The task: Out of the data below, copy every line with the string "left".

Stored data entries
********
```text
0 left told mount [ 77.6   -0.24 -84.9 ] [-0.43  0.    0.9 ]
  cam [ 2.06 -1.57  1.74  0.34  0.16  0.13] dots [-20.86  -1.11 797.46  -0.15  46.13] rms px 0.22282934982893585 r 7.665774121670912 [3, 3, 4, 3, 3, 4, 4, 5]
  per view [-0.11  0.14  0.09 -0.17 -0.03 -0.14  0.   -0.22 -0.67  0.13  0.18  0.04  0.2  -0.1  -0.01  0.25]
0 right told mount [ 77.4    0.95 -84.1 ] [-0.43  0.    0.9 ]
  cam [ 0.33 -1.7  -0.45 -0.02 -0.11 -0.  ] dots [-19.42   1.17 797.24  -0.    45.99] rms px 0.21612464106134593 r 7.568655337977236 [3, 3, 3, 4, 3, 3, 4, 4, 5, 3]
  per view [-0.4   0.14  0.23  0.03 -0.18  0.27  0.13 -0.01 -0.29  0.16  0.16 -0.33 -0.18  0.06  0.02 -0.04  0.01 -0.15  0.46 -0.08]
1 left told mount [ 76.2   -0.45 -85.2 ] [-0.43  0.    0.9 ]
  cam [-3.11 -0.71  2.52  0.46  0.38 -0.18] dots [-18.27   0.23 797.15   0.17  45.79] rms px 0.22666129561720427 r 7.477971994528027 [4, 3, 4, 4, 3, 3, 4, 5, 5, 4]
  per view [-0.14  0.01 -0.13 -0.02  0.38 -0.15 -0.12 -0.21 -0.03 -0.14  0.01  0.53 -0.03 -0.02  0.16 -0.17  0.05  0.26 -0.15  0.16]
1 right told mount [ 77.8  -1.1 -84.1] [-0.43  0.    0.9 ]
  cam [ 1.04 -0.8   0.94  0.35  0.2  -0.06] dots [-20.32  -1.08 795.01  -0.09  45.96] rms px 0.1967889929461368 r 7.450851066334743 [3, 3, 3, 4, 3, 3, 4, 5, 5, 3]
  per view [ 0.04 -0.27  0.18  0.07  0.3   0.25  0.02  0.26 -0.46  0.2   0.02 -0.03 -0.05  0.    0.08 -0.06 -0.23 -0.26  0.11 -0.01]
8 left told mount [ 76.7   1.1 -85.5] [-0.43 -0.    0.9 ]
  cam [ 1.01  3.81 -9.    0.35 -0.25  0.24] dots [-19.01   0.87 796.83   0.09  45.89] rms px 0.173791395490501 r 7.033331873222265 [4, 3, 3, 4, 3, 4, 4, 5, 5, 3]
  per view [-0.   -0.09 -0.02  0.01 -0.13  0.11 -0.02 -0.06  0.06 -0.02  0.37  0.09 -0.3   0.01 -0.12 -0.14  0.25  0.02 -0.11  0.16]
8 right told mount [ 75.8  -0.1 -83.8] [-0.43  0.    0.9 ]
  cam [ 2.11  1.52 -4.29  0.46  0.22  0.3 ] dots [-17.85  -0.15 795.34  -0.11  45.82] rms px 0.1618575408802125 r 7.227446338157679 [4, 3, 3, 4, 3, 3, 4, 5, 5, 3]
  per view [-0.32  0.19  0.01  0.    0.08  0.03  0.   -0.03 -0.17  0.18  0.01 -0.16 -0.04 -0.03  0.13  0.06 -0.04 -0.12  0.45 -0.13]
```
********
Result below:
0 left told mount [ 77.6   -0.24 -84.9 ] [-0.43  0.    0.9 ]
1 left told mount [ 76.2   -0.45 -85.2 ] [-0.43  0.    0.9 ]
8 left told mount [ 76.7   1.1 -85.5] [-0.43 -0.    0.9 ]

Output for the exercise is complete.